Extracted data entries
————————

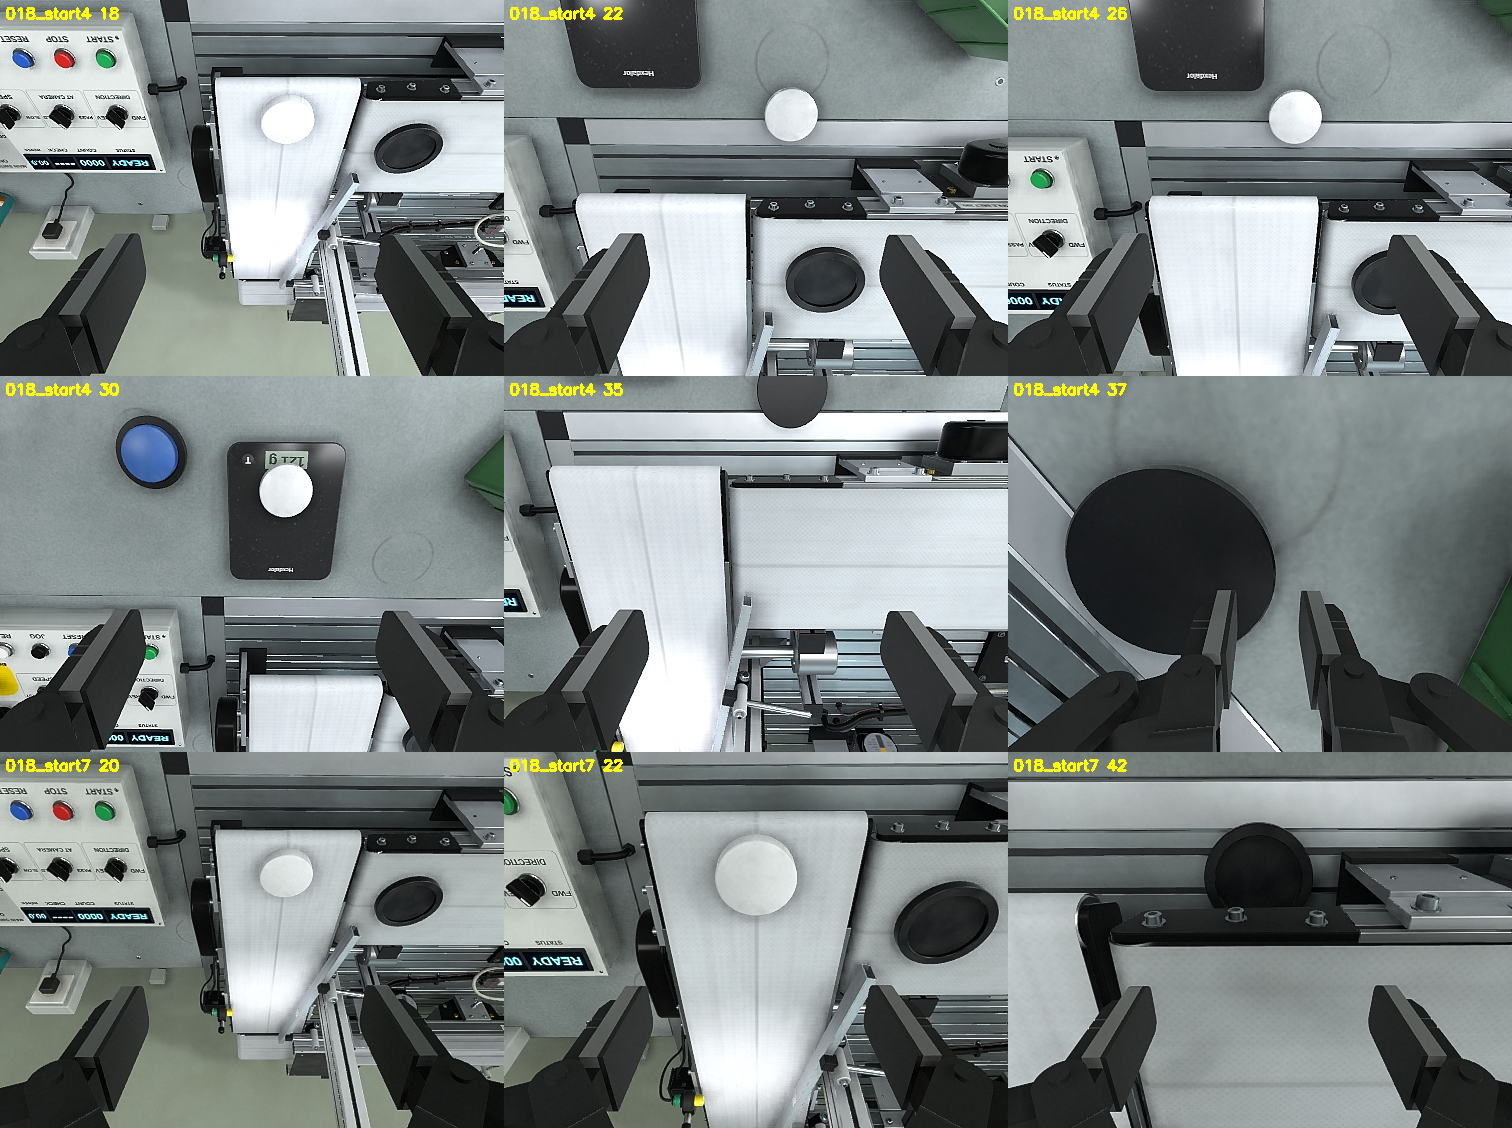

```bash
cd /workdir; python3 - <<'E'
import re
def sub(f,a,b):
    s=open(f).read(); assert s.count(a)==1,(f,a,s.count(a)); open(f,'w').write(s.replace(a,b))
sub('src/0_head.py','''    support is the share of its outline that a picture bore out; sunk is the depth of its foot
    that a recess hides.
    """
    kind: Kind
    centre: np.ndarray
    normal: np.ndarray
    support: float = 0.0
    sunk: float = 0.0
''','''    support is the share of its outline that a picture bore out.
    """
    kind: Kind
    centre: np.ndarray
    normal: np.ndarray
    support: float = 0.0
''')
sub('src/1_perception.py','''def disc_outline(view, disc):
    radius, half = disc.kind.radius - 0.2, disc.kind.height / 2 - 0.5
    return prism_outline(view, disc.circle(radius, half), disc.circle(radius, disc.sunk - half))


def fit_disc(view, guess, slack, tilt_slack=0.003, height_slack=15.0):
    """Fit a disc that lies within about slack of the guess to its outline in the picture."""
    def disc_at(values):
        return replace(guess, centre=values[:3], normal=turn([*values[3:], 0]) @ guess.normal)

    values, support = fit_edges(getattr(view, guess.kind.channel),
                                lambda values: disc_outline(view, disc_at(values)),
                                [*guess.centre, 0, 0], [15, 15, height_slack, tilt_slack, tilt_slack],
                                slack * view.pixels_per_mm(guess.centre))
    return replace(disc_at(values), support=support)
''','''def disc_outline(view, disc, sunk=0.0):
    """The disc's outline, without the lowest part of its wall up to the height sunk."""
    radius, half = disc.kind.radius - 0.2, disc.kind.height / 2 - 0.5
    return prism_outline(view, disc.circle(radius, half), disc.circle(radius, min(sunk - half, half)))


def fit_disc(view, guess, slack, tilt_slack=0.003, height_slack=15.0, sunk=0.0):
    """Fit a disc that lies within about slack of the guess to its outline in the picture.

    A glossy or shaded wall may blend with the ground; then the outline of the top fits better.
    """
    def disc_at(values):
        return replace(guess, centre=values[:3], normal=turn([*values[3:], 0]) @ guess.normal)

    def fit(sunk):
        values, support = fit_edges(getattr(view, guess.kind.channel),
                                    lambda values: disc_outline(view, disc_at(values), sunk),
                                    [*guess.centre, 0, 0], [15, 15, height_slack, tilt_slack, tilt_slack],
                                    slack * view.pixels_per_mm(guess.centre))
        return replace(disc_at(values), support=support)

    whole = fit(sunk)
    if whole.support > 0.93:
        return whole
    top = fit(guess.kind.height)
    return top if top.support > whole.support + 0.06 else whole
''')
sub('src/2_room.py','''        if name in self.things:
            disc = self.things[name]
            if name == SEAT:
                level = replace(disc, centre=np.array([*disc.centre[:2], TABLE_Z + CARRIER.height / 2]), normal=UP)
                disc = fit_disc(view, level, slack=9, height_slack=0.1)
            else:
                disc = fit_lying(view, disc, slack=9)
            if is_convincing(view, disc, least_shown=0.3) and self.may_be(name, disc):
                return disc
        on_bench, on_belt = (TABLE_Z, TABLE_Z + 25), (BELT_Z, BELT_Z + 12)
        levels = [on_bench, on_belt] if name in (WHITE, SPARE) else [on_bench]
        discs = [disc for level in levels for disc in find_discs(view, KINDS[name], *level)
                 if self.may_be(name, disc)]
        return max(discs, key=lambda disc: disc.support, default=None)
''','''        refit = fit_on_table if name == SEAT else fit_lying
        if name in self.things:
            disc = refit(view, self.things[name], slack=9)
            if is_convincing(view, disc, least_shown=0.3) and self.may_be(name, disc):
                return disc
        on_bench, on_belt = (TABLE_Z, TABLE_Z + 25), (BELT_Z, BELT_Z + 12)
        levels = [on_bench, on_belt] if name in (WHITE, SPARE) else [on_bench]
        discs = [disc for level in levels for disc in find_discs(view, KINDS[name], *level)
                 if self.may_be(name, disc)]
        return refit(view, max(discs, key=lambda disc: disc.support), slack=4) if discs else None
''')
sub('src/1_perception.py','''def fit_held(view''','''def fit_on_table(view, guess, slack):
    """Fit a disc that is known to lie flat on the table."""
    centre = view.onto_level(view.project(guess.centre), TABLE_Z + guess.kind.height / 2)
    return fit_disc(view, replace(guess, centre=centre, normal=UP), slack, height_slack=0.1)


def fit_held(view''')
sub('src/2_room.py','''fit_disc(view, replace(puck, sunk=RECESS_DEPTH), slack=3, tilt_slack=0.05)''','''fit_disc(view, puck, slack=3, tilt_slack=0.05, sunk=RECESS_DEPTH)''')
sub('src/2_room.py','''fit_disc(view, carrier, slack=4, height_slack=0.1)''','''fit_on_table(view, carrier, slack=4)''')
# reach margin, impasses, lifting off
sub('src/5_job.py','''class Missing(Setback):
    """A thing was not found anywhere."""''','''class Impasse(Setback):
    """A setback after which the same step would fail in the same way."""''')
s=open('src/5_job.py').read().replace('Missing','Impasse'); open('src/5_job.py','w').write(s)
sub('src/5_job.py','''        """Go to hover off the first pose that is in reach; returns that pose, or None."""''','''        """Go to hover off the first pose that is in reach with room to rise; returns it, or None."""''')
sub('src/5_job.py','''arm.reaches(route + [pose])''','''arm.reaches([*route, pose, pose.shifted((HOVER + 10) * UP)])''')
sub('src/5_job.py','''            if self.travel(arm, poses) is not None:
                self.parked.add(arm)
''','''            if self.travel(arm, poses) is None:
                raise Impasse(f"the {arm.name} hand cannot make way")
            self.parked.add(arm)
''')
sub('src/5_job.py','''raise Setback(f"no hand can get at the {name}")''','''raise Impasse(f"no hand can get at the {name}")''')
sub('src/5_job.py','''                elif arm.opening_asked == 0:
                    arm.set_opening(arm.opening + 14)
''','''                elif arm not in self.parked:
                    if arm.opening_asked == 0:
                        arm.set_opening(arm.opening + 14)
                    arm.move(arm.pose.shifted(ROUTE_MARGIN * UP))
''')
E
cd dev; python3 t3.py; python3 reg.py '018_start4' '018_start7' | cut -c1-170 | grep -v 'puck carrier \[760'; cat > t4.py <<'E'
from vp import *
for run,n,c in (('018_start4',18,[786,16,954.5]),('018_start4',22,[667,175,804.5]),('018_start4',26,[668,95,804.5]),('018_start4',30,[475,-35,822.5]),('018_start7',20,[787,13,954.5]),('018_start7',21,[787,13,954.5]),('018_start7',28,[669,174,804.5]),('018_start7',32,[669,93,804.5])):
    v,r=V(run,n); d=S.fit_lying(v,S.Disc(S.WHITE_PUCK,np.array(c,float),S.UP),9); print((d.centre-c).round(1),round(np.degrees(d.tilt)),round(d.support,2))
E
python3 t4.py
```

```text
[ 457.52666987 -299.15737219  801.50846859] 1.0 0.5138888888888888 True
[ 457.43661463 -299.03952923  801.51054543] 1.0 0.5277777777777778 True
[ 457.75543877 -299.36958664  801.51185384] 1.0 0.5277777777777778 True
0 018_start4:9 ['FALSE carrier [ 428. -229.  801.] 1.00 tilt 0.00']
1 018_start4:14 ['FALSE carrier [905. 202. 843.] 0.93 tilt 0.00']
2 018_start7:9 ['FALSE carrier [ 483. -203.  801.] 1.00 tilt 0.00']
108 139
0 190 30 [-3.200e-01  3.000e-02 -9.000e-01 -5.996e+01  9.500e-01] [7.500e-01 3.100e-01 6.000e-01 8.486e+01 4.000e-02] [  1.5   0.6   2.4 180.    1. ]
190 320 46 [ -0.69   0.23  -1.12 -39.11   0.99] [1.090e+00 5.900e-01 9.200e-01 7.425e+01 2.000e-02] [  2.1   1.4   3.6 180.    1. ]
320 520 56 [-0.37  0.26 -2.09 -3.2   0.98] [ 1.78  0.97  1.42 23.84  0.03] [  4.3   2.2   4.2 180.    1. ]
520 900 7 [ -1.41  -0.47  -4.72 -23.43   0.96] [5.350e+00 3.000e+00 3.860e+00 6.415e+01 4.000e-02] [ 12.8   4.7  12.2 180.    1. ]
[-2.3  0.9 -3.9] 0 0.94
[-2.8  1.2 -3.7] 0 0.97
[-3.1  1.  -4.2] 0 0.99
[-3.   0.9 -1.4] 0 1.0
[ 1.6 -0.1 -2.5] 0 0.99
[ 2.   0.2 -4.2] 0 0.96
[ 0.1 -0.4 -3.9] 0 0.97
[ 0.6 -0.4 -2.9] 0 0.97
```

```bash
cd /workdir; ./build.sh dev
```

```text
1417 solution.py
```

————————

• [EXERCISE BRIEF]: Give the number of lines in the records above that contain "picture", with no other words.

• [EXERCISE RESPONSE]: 4